Satellite imagery from Aug. 17 shows the continued presence of Russian military aviation at Hamedan air base, west of Tehran. A number of Su-34 fighter-bombers are present, with four aircraft located close to each other at the eastern end of the airfield. Photographs posted online Aug. 15 showed at least three Russian Tu-22M3 strategic bombers (also known by their NATO reporting name, Backfire) at the air base. Moscow and Tehran have officially confirmed the presence of Russian military aviation assets in Iran. Having previously used the base as a refueling stop, the Russian aircraft now appear to be conducting operations from there, striking targets in Syria since Aug. 16.For Moscow, the benefits of this new arrangement are clear. Previously, the Tu-22M3 bombers had been flying from Russia to strike Syria. Staging air power from Iran shortens flight time, enabling Russian warplanes to fly more sorties and carry heavier payloads, while at the same time reducing maintenance and overall costs. Airfields are available in Syria, but Moscow claims that the Tu-22M3 is not suitable for deployment to places such as Hmeimim air base, southeast of Latakia, thanks to the airfield's small size and lack of capacity to handle large aircraft.

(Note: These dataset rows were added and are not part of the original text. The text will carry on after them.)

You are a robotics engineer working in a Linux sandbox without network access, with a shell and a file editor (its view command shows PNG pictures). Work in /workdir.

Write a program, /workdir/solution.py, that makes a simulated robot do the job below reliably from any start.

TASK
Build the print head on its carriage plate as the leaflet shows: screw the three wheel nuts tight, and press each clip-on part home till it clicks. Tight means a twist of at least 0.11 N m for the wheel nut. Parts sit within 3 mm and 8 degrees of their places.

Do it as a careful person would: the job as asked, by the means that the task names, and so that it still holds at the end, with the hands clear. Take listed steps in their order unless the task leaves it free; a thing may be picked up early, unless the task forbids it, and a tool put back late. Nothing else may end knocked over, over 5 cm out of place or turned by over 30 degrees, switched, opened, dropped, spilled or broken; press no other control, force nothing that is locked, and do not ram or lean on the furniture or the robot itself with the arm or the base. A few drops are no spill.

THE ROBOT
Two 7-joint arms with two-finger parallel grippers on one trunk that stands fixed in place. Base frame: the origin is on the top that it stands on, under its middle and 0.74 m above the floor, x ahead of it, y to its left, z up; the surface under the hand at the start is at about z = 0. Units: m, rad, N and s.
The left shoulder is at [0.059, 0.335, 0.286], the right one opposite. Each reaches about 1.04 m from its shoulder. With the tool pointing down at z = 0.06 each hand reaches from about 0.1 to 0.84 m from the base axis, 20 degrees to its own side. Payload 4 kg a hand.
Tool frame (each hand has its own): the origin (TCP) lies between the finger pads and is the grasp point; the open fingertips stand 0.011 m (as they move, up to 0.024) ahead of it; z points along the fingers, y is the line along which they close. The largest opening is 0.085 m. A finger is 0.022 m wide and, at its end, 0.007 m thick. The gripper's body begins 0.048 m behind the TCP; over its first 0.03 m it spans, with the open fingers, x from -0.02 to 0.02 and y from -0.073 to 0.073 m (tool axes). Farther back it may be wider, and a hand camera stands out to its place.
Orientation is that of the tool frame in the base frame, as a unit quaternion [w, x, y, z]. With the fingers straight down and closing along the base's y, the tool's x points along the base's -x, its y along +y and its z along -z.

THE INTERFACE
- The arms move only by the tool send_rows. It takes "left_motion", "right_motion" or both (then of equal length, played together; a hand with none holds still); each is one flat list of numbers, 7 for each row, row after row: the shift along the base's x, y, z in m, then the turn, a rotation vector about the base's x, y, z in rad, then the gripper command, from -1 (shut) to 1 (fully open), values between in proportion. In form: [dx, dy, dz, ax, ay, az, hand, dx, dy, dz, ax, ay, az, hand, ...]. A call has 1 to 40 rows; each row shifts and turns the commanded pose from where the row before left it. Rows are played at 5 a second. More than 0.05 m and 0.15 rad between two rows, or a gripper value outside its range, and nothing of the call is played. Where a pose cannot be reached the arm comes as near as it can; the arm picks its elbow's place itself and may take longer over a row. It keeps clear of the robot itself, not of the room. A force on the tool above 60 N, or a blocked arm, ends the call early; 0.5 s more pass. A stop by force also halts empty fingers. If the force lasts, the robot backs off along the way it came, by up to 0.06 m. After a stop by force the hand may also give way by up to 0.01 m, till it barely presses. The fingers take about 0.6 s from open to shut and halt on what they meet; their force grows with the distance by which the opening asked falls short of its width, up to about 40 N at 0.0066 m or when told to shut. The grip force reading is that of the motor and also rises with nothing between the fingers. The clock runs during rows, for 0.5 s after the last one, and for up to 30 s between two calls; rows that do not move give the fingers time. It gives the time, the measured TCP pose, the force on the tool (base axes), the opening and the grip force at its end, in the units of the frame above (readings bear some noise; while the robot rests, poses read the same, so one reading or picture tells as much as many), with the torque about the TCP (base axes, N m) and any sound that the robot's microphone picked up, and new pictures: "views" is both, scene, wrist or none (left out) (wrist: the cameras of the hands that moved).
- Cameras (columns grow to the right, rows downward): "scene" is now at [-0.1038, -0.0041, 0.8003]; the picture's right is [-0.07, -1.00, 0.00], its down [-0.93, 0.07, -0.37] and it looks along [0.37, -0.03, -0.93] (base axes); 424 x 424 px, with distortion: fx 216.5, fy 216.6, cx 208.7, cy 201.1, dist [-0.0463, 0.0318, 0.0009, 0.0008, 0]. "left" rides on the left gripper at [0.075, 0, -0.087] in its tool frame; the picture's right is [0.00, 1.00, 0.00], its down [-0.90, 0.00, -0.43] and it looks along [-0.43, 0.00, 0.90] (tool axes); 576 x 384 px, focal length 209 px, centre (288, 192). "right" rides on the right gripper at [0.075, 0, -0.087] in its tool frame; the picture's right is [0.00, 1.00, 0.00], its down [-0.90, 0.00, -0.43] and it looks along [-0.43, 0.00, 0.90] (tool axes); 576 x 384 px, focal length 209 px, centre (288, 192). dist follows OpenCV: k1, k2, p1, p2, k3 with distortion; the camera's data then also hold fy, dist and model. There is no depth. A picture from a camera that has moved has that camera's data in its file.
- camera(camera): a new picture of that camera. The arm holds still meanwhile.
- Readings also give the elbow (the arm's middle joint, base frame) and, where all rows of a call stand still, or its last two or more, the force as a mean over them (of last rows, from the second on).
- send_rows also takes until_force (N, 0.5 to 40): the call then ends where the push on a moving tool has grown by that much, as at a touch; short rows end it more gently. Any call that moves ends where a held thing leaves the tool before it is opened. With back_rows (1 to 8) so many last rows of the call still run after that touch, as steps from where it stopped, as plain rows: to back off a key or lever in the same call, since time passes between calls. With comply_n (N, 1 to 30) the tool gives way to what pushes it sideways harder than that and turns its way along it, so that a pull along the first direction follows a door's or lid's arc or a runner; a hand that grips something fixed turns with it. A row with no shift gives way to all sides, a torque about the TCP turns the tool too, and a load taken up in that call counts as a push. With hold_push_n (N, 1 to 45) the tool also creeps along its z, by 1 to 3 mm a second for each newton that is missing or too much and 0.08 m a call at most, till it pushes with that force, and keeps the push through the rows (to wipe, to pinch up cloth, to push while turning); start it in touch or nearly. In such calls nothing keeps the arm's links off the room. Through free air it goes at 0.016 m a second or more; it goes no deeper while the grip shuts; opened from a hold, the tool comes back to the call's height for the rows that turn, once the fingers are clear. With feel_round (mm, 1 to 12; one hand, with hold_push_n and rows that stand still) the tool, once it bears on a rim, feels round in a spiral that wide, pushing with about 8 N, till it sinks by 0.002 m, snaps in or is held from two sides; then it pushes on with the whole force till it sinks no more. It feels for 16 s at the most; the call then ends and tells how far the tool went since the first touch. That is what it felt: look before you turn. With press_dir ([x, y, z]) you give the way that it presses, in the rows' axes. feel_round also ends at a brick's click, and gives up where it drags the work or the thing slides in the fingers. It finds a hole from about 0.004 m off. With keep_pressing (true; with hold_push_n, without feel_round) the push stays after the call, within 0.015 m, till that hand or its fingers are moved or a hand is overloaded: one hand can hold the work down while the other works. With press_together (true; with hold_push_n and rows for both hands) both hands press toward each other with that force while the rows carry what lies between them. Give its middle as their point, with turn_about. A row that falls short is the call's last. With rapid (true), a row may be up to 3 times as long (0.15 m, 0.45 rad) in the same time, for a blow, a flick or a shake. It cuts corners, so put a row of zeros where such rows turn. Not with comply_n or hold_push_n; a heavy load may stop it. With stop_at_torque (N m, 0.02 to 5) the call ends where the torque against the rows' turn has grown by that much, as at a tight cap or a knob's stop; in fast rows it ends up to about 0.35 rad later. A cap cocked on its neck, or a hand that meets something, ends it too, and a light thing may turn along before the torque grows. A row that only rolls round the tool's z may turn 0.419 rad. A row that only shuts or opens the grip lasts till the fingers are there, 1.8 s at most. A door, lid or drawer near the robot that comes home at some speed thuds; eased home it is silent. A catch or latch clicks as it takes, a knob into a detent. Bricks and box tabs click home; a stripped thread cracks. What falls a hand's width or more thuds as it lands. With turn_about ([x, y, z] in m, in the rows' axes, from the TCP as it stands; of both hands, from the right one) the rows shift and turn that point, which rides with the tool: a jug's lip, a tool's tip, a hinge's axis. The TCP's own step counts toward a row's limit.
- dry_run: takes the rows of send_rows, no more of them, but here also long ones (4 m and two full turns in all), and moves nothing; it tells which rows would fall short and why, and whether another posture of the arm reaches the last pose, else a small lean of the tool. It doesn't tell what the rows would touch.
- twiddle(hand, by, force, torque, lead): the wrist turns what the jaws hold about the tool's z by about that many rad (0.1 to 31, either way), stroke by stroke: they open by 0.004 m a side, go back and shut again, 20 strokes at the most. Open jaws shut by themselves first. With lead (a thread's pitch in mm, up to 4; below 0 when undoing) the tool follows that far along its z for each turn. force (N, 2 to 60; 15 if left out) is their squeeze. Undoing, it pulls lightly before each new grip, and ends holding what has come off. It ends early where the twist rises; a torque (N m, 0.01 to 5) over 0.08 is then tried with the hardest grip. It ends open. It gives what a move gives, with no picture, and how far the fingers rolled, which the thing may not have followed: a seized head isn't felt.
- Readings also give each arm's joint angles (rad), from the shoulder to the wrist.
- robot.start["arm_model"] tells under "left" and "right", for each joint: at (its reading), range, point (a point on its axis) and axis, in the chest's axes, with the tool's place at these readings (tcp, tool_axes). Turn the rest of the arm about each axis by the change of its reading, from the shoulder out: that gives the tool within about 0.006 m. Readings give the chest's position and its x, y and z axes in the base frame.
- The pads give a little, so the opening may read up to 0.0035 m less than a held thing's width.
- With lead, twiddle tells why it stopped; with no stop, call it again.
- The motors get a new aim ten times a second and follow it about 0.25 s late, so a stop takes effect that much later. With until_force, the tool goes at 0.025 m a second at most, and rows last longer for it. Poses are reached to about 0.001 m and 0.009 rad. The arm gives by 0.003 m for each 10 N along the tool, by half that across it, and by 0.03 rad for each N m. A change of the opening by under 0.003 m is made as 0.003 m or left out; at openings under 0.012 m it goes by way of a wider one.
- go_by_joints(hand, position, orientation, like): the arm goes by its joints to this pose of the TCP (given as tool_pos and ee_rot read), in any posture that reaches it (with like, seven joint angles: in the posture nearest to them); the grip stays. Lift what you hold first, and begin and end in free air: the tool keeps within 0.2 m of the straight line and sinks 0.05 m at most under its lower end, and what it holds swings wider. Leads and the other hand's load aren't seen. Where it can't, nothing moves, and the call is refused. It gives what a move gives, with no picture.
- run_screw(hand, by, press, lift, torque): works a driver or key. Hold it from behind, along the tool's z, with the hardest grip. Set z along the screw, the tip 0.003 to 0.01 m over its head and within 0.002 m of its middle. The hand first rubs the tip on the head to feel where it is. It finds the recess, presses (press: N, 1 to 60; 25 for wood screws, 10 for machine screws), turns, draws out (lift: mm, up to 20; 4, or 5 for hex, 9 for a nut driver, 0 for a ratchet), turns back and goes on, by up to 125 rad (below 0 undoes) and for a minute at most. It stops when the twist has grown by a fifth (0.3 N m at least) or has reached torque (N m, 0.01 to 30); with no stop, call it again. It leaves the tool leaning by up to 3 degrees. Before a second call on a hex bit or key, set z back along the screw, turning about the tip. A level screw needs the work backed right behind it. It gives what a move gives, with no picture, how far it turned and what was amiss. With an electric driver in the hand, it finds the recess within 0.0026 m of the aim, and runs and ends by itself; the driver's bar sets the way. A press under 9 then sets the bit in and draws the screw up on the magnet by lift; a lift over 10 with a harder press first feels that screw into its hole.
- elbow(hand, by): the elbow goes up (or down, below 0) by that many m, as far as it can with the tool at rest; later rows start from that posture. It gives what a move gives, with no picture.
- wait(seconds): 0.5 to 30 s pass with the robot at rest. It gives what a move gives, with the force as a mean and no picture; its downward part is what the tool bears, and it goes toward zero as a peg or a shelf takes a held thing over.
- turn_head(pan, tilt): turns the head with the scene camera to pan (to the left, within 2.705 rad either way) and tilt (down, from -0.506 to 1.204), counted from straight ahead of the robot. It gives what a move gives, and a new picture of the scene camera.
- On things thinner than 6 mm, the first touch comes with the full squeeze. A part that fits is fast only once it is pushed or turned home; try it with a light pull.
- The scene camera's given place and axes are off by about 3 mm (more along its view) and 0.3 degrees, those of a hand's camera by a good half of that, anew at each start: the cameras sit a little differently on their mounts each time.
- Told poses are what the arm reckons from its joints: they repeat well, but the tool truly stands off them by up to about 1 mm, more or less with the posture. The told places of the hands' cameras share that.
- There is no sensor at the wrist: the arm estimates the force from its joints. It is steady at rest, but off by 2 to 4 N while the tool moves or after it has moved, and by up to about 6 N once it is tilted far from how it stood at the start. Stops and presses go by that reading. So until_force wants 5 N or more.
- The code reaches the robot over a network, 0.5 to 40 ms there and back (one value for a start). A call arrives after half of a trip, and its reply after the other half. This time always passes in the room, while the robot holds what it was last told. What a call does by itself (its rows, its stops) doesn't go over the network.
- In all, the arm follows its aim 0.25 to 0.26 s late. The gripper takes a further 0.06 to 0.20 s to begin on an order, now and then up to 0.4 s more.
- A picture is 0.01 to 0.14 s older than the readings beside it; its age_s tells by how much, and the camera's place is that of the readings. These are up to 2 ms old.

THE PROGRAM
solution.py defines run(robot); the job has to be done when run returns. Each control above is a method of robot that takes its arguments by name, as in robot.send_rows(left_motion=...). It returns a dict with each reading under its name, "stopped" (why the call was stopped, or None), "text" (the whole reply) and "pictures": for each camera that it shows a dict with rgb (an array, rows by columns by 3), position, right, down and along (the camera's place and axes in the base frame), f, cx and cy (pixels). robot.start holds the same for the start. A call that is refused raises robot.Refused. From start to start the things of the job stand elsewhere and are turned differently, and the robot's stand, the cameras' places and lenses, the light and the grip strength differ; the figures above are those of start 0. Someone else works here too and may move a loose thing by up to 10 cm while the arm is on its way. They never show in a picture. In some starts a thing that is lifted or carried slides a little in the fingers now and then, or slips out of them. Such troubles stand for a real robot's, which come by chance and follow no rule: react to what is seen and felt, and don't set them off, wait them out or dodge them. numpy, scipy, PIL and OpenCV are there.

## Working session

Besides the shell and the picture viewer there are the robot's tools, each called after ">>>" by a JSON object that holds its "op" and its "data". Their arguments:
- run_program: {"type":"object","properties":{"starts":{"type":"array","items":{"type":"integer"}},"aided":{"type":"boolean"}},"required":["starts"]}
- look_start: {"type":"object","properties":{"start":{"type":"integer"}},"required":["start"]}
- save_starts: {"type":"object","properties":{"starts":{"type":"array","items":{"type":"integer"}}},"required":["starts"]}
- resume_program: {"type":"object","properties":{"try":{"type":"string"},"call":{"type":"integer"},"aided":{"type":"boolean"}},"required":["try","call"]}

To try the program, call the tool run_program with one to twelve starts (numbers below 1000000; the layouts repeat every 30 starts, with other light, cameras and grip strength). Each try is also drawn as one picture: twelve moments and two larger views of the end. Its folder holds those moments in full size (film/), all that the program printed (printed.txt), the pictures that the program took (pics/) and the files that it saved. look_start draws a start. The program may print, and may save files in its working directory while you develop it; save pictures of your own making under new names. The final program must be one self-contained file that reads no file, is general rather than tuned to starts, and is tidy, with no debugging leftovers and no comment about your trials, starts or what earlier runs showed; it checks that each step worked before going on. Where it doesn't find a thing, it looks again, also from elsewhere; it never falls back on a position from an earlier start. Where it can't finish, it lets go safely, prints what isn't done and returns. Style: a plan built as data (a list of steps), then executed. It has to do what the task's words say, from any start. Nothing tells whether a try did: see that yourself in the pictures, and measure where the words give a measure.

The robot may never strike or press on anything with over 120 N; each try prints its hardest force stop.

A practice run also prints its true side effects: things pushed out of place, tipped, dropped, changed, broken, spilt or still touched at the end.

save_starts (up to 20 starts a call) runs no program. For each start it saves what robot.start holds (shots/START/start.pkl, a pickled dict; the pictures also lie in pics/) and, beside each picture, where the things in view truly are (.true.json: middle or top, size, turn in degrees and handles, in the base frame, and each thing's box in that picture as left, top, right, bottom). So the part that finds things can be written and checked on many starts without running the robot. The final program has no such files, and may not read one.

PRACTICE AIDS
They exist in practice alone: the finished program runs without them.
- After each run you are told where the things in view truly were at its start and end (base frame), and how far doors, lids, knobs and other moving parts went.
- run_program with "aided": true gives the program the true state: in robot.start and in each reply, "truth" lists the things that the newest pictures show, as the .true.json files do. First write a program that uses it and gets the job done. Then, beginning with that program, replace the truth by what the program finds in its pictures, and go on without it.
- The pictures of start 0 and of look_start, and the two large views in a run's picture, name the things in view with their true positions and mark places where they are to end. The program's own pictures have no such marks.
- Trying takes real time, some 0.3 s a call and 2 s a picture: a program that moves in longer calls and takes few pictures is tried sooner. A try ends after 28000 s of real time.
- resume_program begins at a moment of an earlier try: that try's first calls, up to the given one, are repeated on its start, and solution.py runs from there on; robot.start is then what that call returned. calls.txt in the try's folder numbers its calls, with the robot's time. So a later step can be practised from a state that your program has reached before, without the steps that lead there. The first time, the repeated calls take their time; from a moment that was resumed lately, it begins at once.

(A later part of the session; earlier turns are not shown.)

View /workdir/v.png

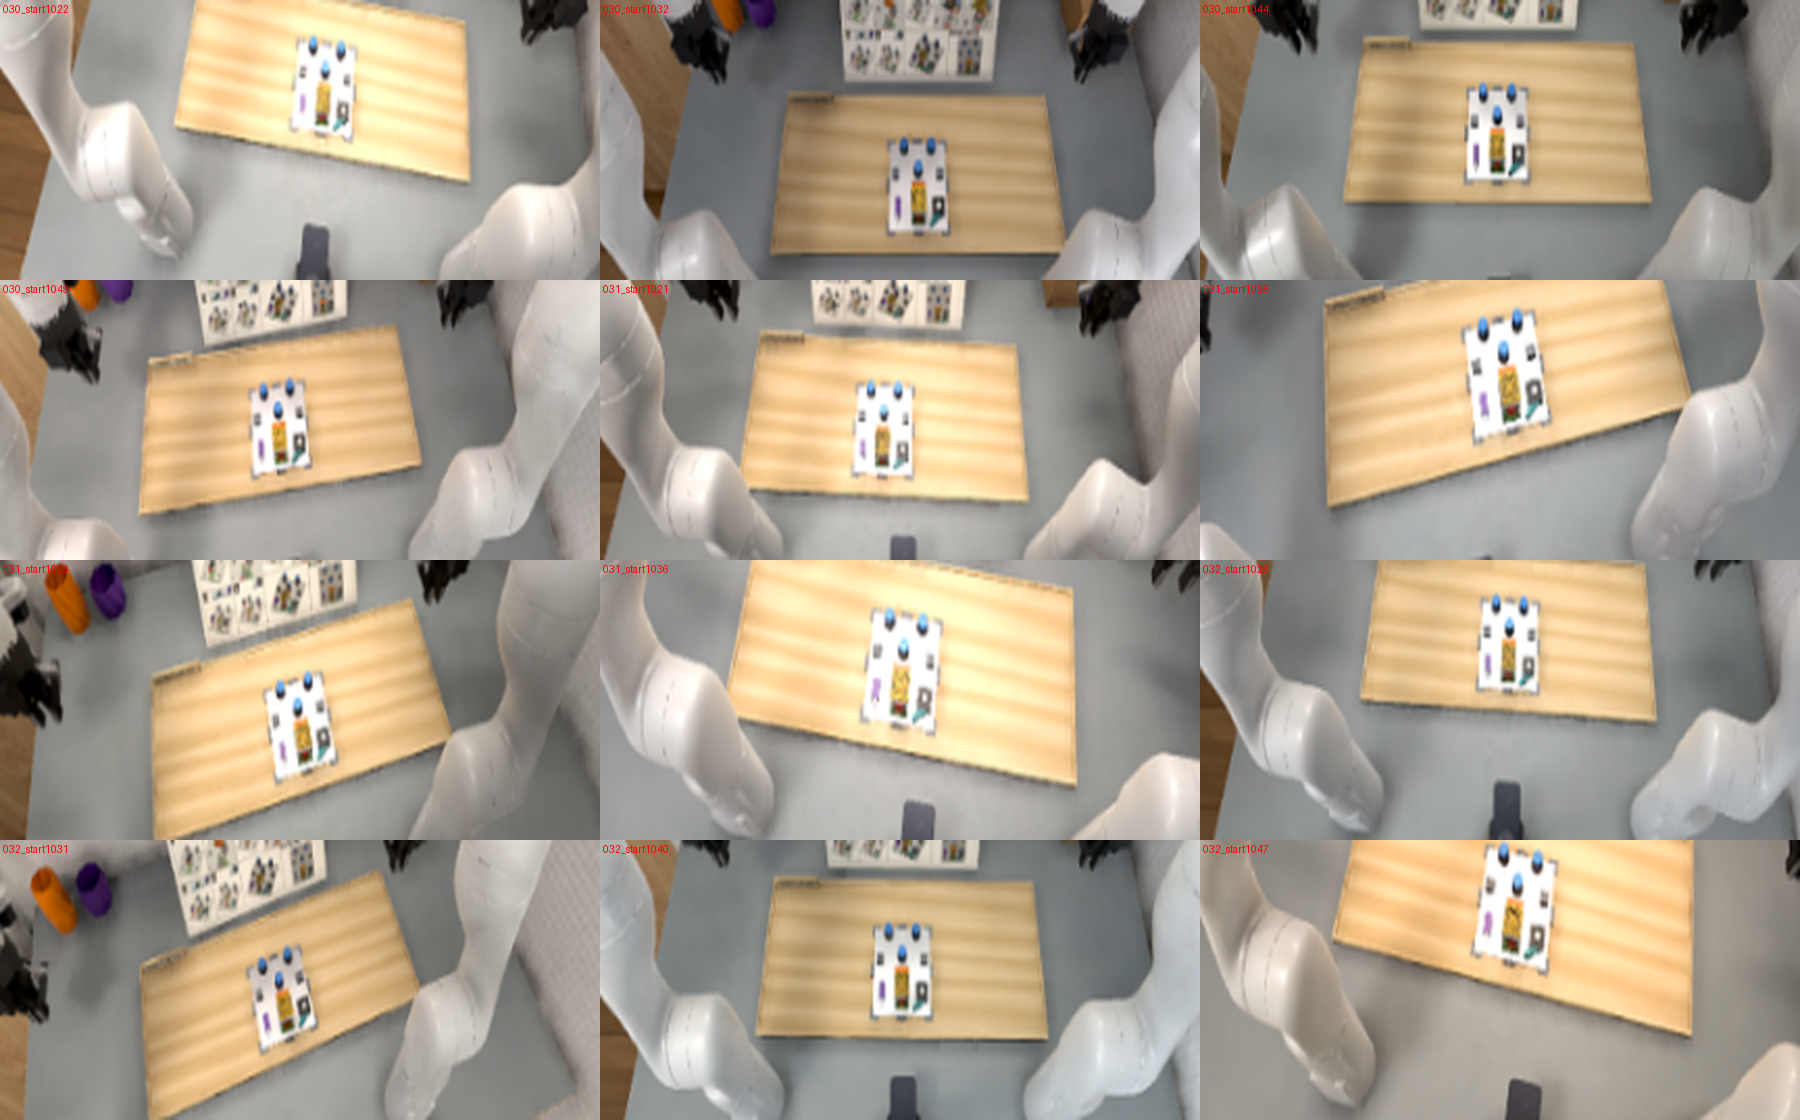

Though this is not the first time Russian Tu-22M3s have visited Hamedan air base, it is the first talk of semi-permanent basing — as opposed to forward staging, refueling and resupplying. This could be the continuation of a trend. After their first airstrikes on Syria, Russia's long-range bombers returned to their bases in Russia. In subsequent sorties, these aircraft stopped briefly at Hamedan to refuel. The satellite imagery, obtained by Stratfor through our partners at AllSource Analysis, confirms that the previously sighted Tu-22M3 bombers have since departed.The presence of Su-34s at Hamedan air base also suggests reasons for Russia's presence beyond airfield suitability; Su-34s are routinely flown from Hmeimim air base in Syria, an airfield much closer to target areas than Hamedan is. One factor contributing to the reallocation of resources could be security concerns. Russia has complained that the tactical and operational security of its air operations in Syria may be compromised, allowing rebels to relocate to avoid incoming airstrikes. Since the rebels have likely planted spotters close to Hmeimim air base to monitor air activity, this is not inconceivable. Staging from Hamedan air base in Iran counters this potential tactic. Furthermore, the deployment of Su-34s to Hamedan air base could also be a means of maintaining a consistent presence there while the larger Tu-22M3 bombers periodically utilize the air base before returning to specialized airfields in Russia.